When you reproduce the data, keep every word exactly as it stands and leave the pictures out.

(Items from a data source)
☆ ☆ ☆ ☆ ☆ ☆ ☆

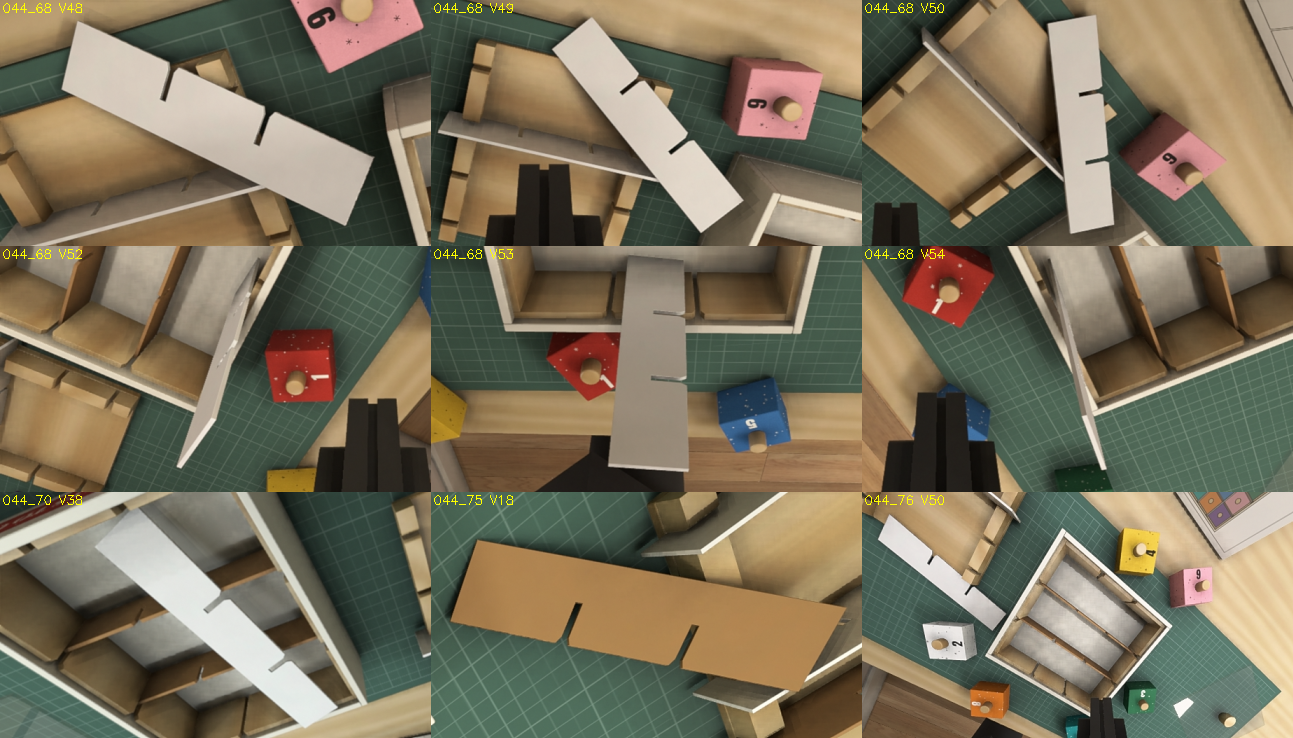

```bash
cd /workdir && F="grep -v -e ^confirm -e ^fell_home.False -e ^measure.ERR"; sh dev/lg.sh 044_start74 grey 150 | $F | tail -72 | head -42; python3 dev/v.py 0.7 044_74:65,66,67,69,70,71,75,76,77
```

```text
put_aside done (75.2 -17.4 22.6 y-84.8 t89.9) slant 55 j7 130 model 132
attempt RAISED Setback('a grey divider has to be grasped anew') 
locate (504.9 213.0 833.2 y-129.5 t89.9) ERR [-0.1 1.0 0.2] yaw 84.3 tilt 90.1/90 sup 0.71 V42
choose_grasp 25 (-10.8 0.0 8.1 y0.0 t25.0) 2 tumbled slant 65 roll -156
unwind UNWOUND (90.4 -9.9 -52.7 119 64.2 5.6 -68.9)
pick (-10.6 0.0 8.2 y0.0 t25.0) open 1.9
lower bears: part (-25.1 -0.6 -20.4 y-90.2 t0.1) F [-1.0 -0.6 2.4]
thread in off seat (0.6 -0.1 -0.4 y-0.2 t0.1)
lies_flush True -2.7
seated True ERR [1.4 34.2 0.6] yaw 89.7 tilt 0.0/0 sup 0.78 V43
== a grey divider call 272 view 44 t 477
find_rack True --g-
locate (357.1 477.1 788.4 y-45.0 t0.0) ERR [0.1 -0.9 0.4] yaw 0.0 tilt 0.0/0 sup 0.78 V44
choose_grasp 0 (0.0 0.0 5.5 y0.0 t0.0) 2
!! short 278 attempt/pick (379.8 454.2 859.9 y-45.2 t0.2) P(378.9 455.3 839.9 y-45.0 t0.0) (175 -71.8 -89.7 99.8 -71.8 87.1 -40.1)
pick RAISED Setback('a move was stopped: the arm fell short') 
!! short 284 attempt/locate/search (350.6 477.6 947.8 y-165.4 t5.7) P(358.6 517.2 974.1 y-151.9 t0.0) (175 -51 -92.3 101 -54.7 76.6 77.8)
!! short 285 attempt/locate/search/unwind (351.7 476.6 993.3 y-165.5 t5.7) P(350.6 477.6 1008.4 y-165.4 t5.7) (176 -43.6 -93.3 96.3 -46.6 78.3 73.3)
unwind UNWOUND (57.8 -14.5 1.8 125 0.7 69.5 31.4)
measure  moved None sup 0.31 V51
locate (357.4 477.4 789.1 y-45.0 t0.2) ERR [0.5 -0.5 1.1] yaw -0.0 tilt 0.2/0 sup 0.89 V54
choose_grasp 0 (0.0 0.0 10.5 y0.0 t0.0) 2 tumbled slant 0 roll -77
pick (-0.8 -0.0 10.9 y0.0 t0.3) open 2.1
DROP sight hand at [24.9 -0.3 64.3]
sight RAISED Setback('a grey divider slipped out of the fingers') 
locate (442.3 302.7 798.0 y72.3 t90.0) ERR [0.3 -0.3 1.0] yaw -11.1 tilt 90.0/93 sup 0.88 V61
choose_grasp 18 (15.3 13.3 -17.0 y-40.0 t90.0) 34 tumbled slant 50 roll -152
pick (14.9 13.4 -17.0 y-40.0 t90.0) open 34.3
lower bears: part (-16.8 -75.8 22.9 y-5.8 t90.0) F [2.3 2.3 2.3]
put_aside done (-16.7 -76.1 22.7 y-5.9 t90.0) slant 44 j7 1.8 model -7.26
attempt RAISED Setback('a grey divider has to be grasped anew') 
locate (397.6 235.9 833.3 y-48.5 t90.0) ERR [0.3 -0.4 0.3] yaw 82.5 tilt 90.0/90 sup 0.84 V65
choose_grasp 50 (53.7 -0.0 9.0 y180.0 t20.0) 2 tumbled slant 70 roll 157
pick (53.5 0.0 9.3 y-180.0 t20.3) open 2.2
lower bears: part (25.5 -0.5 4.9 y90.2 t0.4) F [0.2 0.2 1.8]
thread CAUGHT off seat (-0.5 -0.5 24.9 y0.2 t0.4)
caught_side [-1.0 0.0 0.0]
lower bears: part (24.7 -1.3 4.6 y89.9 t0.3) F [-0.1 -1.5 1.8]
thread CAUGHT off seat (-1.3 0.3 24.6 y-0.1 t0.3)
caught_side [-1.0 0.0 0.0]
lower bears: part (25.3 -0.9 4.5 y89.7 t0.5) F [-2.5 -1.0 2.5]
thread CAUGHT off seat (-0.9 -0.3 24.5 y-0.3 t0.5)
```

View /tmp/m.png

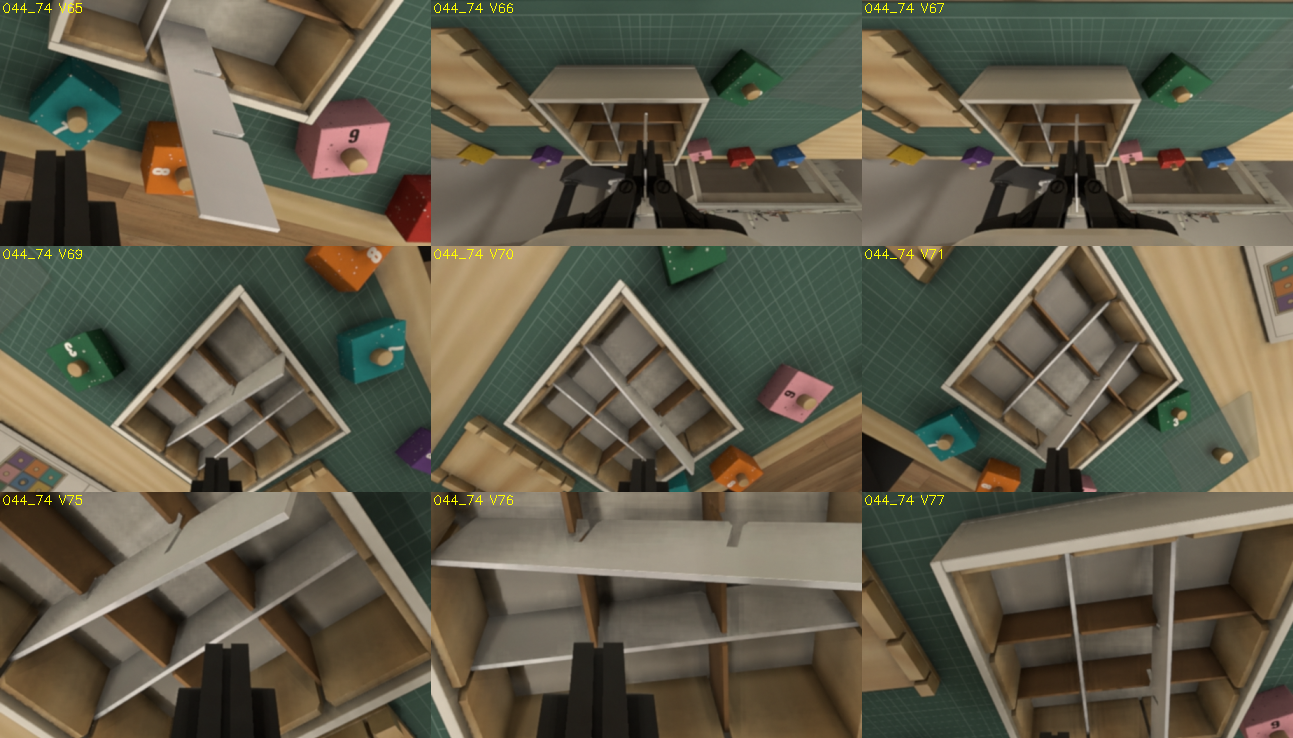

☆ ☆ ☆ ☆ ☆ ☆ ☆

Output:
```bash
cd /workdir && F="grep -v -e ^confirm -e ^fell_home.False -e ^measure.ERR"; sh dev/lg.sh 044_start74 grey 150 | $F | tail -72 | head -42; python3 dev/v.py 0.7 044_74:65,66,67,69,70,71,75,76,77
```

```text
put_aside done (75.2 -17.4 22.6 y-84.8 t89.9) slant 55 j7 130 model 132
attempt RAISED Setback('a grey divider has to be grasped anew') 
locate (504.9 213.0 833.2 y-129.5 t89.9) ERR [-0.1 1.0 0.2] yaw 84.3 tilt 90.1/90 sup 0.71 V42
choose_grasp 25 (-10.8 0.0 8.1 y0.0 t25.0) 2 tumbled slant 65 roll -156
unwind UNWOUND (90.4 -9.9 -52.7 119 64.2 5.6 -68.9)
pick (-10.6 0.0 8.2 y0.0 t25.0) open 1.9
lower bears: part (-25.1 -0.6 -20.4 y-90.2 t0.1) F [-1.0 -0.6 2.4]
thread in off seat (0.6 -0.1 -0.4 y-0.2 t0.1)
lies_flush True -2.7
seated True ERR [1.4 34.2 0.6] yaw 89.7 tilt 0.0/0 sup 0.78 V43
== a grey divider call 272 view 44 t 477
find_rack True --g-
locate (357.1 477.1 788.4 y-45.0 t0.0) ERR [0.1 -0.9 0.4] yaw 0.0 tilt 0.0/0 sup 0.78 V44
choose_grasp 0 (0.0 0.0 5.5 y0.0 t0.0) 2
!! short 278 attempt/pick (379.8 454.2 859.9 y-45.2 t0.2) P(378.9 455.3 839.9 y-45.0 t0.0) (175 -71.8 -89.7 99.8 -71.8 87.1 -40.1)
pick RAISED Setback('a move was stopped: the arm fell short') 
!! short 284 attempt/locate/search (350.6 477.6 947.8 y-165.4 t5.7) P(358.6 517.2 974.1 y-151.9 t0.0) (175 -51 -92.3 101 -54.7 76.6 77.8)
!! short 285 attempt/locate/search/unwind (351.7 476.6 993.3 y-165.5 t5.7) P(350.6 477.6 1008.4 y-165.4 t5.7) (176 -43.6 -93.3 96.3 -46.6 78.3 73.3)
unwind UNWOUND (57.8 -14.5 1.8 125 0.7 69.5 31.4)
measure  moved None sup 0.31 V51
locate (357.4 477.4 789.1 y-45.0 t0.2) ERR [0.5 -0.5 1.1] yaw -0.0 tilt 0.2/0 sup 0.89 V54
choose_grasp 0 (0.0 0.0 10.5 y0.0 t0.0) 2 tumbled slant 0 roll -77
pick (-0.8 -0.0 10.9 y0.0 t0.3) open 2.1
DROP sight hand at [24.9 -0.3 64.3]
sight RAISED Setback('a grey divider slipped out of the fingers') 
locate (442.3 302.7 798.0 y72.3 t90.0) ERR [0.3 -0.3 1.0] yaw -11.1 tilt 90.0/93 sup 0.88 V61
choose_grasp 18 (15.3 13.3 -17.0 y-40.0 t90.0) 34 tumbled slant 50 roll -152
pick (14.9 13.4 -17.0 y-40.0 t90.0) open 34.3
lower bears: part (-16.8 -75.8 22.9 y-5.8 t90.0) F [2.3 2.3 2.3]
put_aside done (-16.7 -76.1 22.7 y-5.9 t90.0) slant 44 j7 1.8 model -7.26
attempt RAISED Setback('a grey divider has to be grasped anew') 
locate (397.6 235.9 833.3 y-48.5 t90.0) ERR [0.3 -0.4 0.3] yaw 82.5 tilt 90.0/90 sup 0.84 V65
choose_grasp 50 (53.7 -0.0 9.0 y180.0 t20.0) 2 tumbled slant 70 roll 157
pick (53.5 0.0 9.3 y-180.0 t20.3) open 2.2
lower bears: part (25.5 -0.5 4.9 y90.2 t0.4) F [0.2 0.2 1.8]
thread CAUGHT off seat (-0.5 -0.5 24.9 y0.2 t0.4)
caught_side [-1.0 0.0 0.0]
lower bears: part (24.7 -1.3 4.6 y89.9 t0.3) F [-0.1 -1.5 1.8]
thread CAUGHT off seat (-1.3 0.3 24.6 y-0.1 t0.3)
caught_side [-1.0 0.0 0.0]
lower bears: part (25.3 -0.9 4.5 y89.7 t0.5) F [-2.5 -1.0 2.5]
thread CAUGHT off seat (-0.9 -0.3 24.5 y-0.3 t0.5)
```

View /tmp/m.png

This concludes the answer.